RAT CITY – Tome 1
Dans un futur dévasté, un ancien soldat amputé aux pouvoirs inimaginables est le dernier espoir de l’humanité. Un spin-off futuriste à « Spawn » bourré d’adrénaline.
2107, la Troisième Guerre mondiale bat son plein même si elle ne dit pas son nom. Mutilés, certains soldats se voient offrir une nouvelle chance grâce à des prothèses cybernétiques à base de nanites (des nano-robots) qui empruntent autant à la magie qu’à la science. Peter Cairn, amputé des deux jambes, est de ceux là. Mais un black-out déclenché par un certain AI Simmons active chez lui d’étranges pouvoirs et mutations. Devenu un «Deviant», Peter Cairn se retrouve traqué par les puissances industrielles qui ont contribué à sa création.
Dérivée de « Spawn », cette nouvelle série cyberpunk est écrite par Erica Schultz, connue pour son travail sur « The deadliest bouquet » et « Moon Knight: black, white and blood ») et dessinée par Zé Carlos (« Captain America » et « Strange Academy: Moon Knight »). Le cadre, pas si éloigné dans le temps que le notre, donne à voir un monde ravagé et des cyborgs assez spectaculaires, hybrides étranges entre technologie et forces infernales où la perte d’humanité ne vient plus d’un pacte démoniaque, mais d’un système industriel dominé par les corporations et la technologie qui transforme les corps et les individus en simples ressources.

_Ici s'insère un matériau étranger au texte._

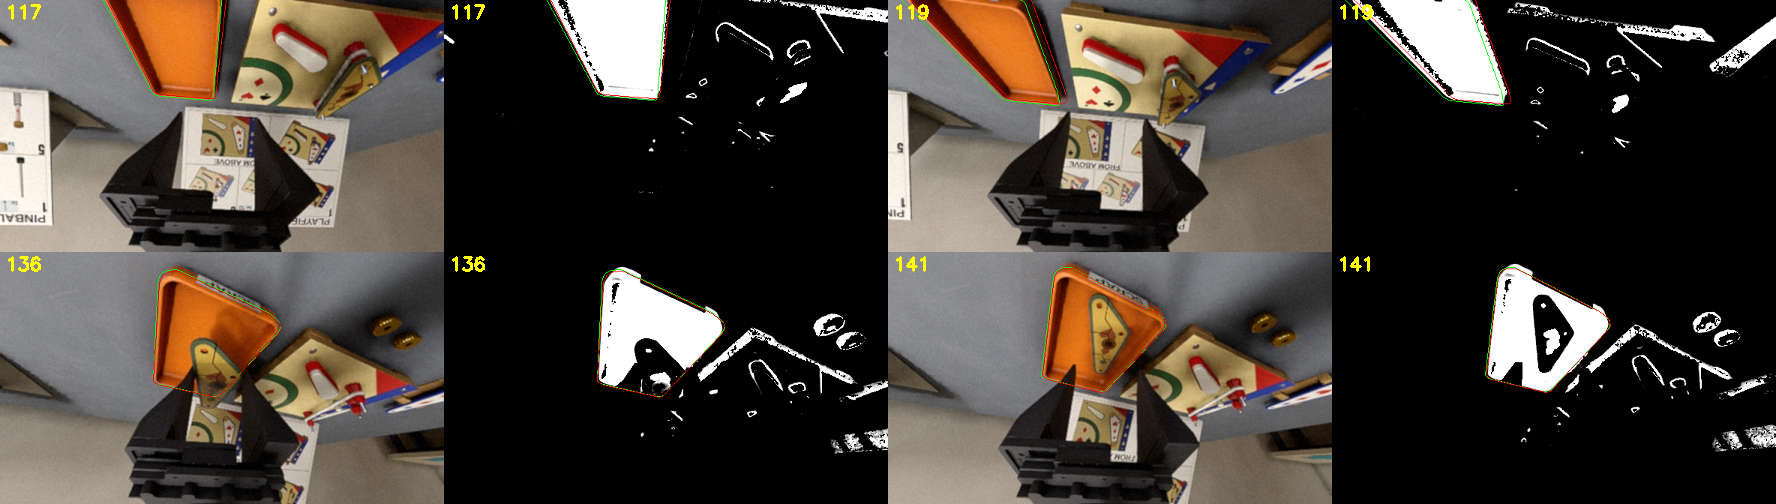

Sur fond de transhumanisme et de quête d’identité, l’univers décrit s’avère donc assez riche tandis que visuellement le lecteur en prend plein les yeux avec des scènes d’action nerveuses et des décors urbains immersifs. Le trop-plein de couleurs saturées et fluo fatigue assez vite néanmoins.
Dessinateur: Zé Carlos – Scénariste: Erica Schultz – Editeur: Delcourt, collection Contrebande – Prix: 32,95 euros.